Other stories shared in the book are the British Airways/American Airlines tie-up versus the Open Skies initiative, the cross-pollination between Virgin’s businesses, and the unique merger with Delta that preserved both brands (and involved a lot of ties being lopped off and hung on the walls!
We also discussed Branson’s flamboyant style and how it works to inject humor, gain support and participation, and encourage cooperation among his employees, the public, and even competitors.
“Never ask anyone to do something you wouldn’t do yourself,” the old saying goes. In Brasnson’s
Branson is a great example of using personality very effectively to solve business problems.
Branson has another advantage that he uses in his businesses – Necker Island is Branson’s home, and one might think that running more than 60 active Virgin businesses serving sixty million customers worldwide, $24 billion in annual revenue.

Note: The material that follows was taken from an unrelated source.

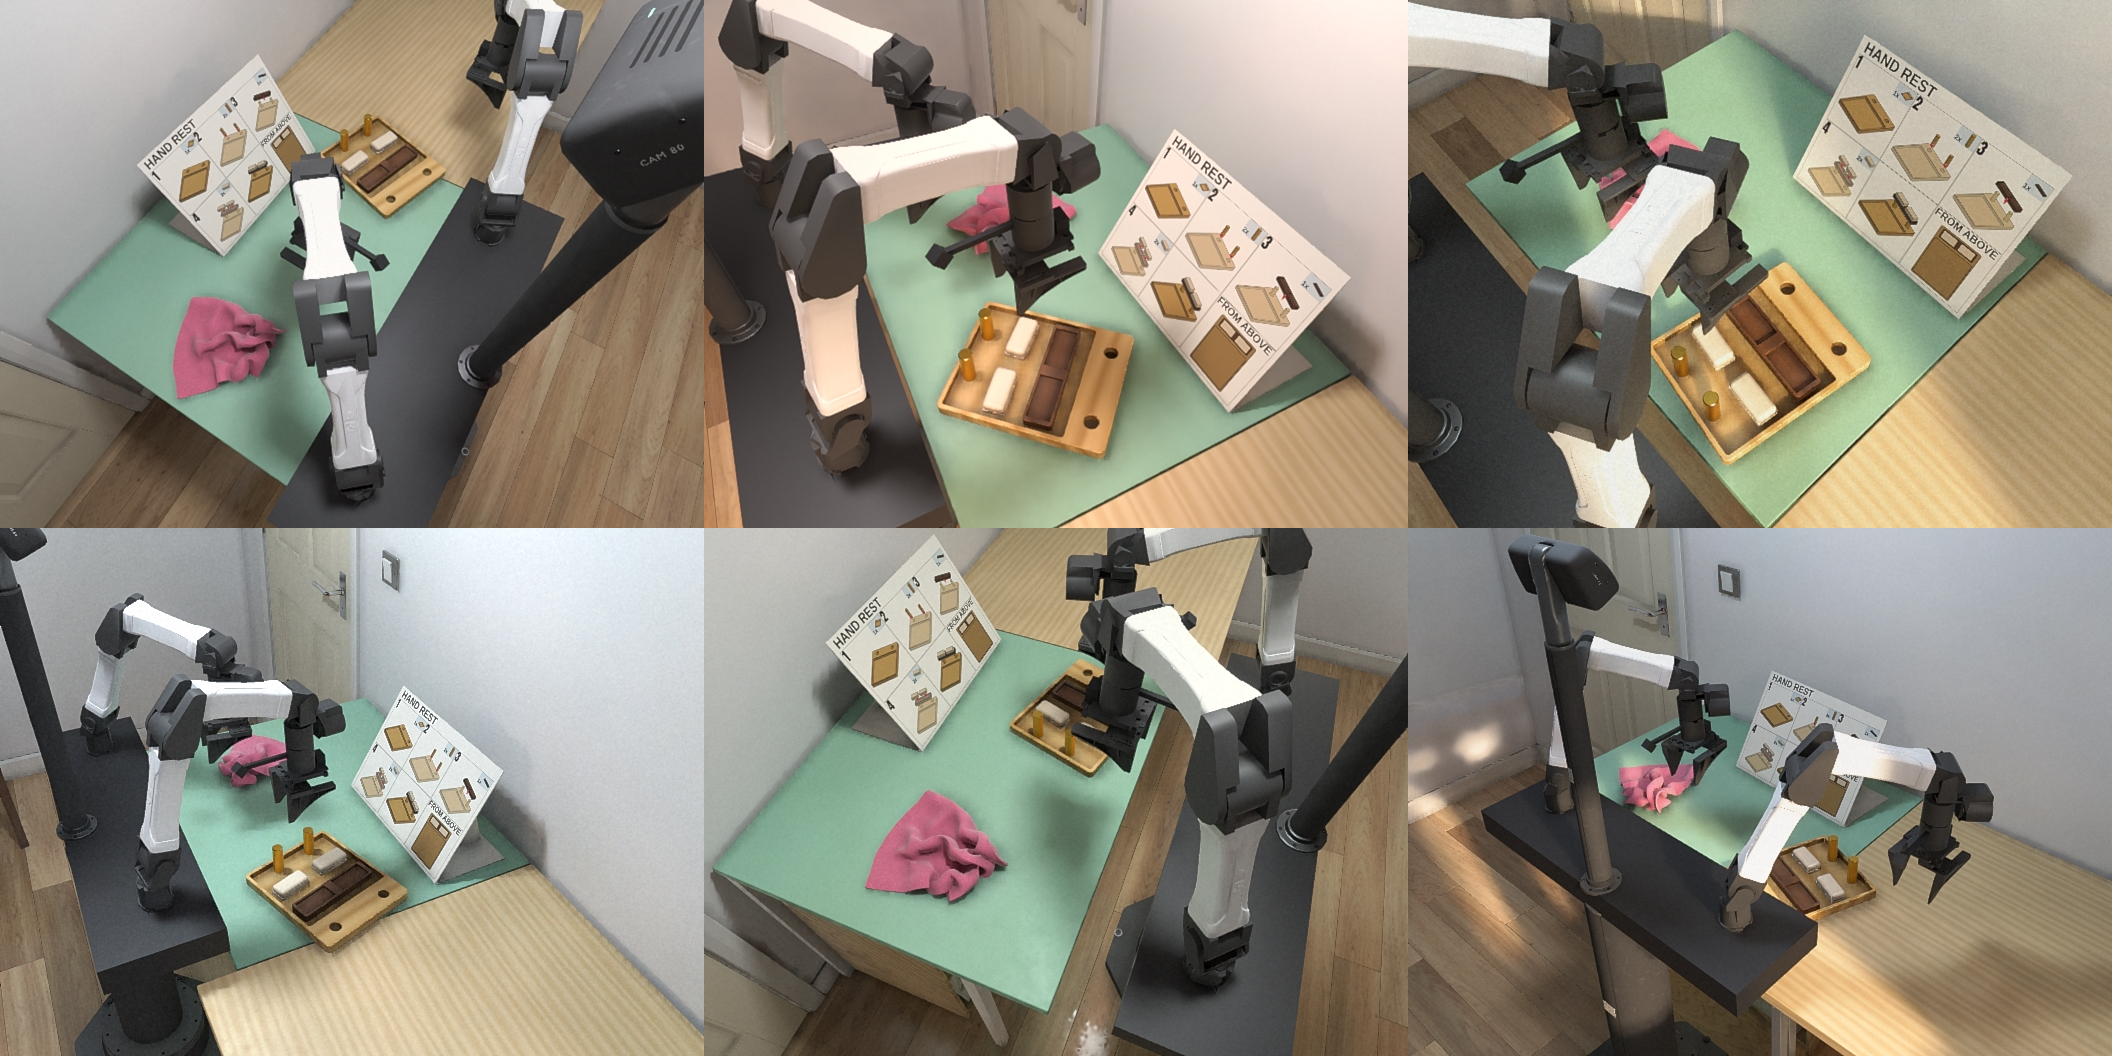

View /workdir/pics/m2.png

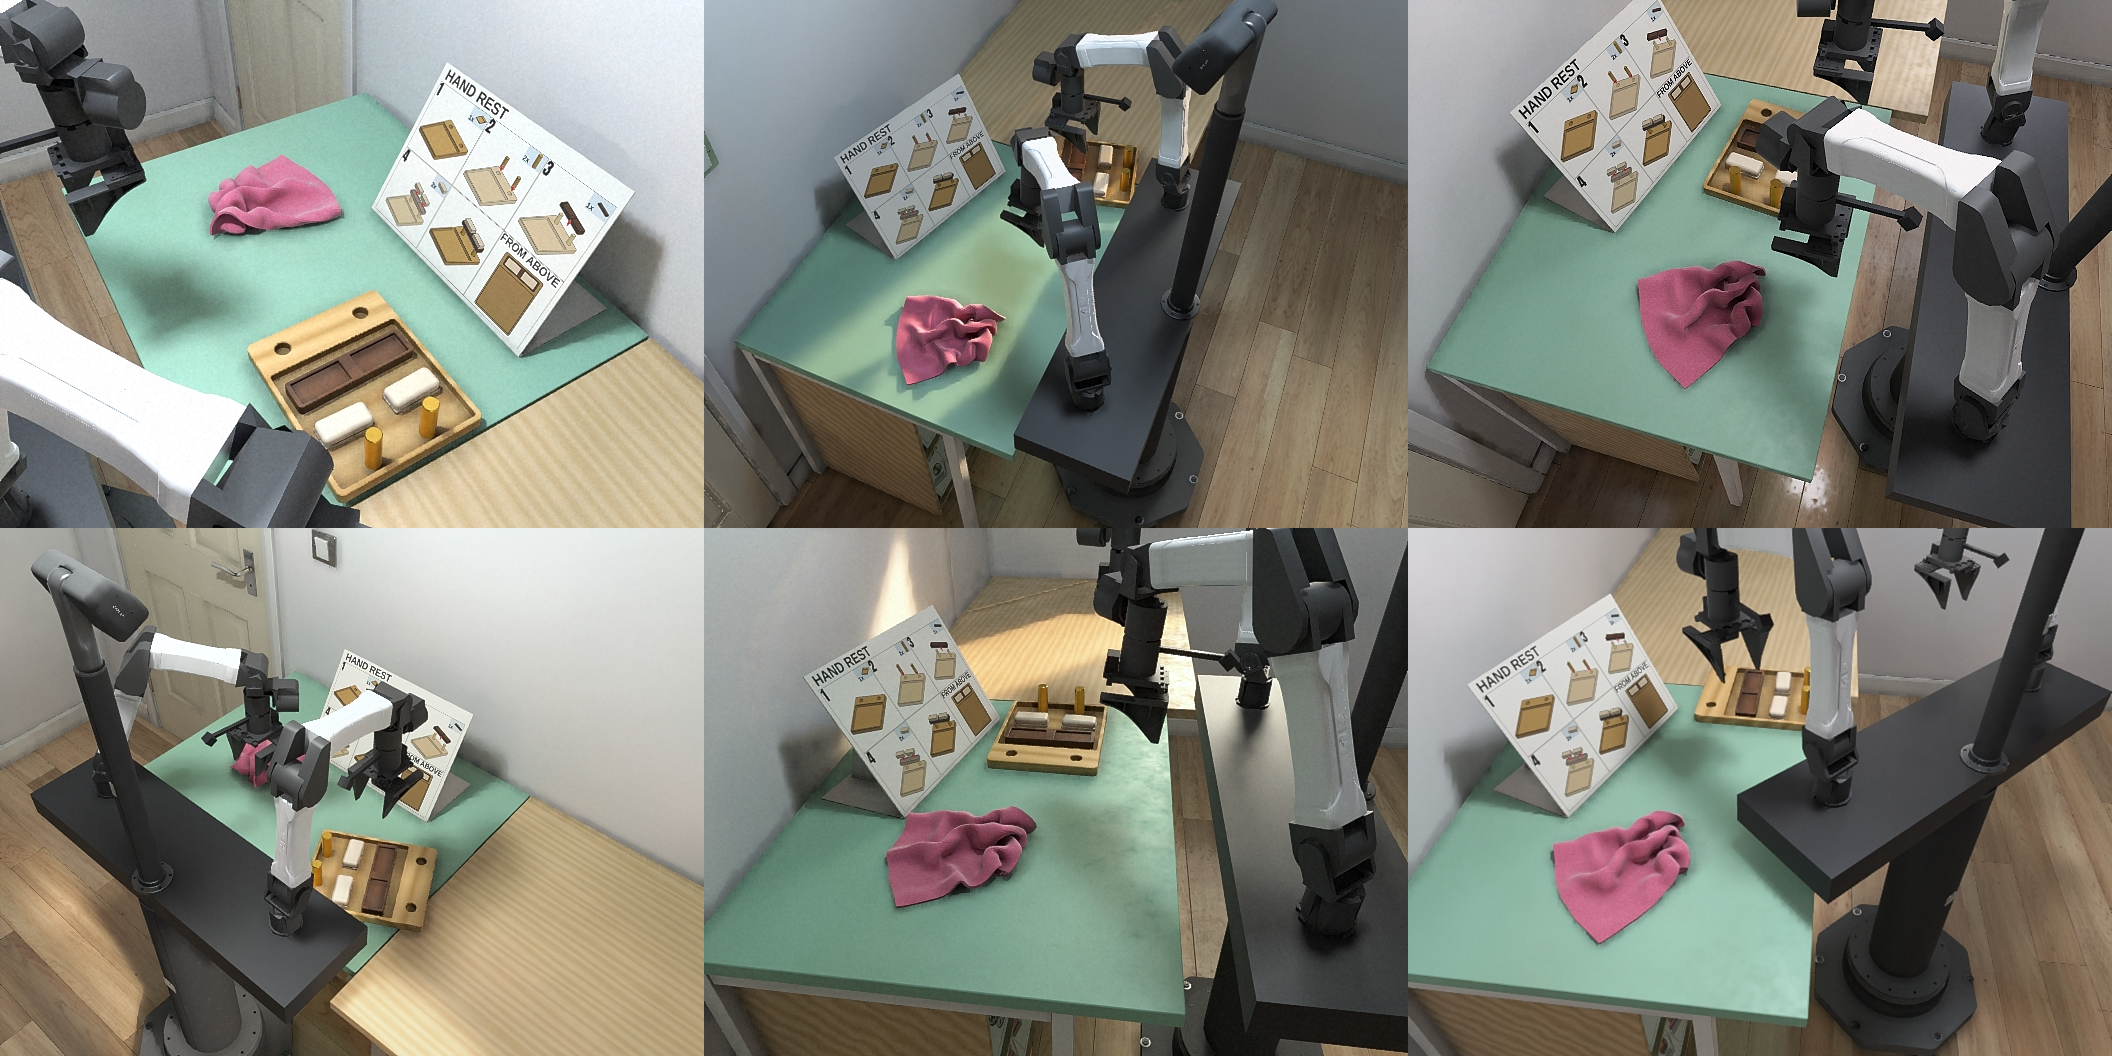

But it’s just as possible that distance is helpful to manage such a large organization. Branson brings members of “the V Team,” his senior management team. As an example, he brought Jayne-Anne Gadhia & the board of Virgin Money to Necker Island to work out some disagreements and issues.
We know that leaving the office can somehow add a dimension to our thinking and our discussions.
We don’t have a private island, but make a point of going to Starbucks for our weekly planning meetings!
Lastly, Branson discusses his relationship with his kids and grandkids, and his desire to be the best possible “Grand-Dude” to his four grandchildren.
There are many family businesses in aviation, and we share the impetus to create something we can leave to our children and grandchildren to become a part of if they choose to.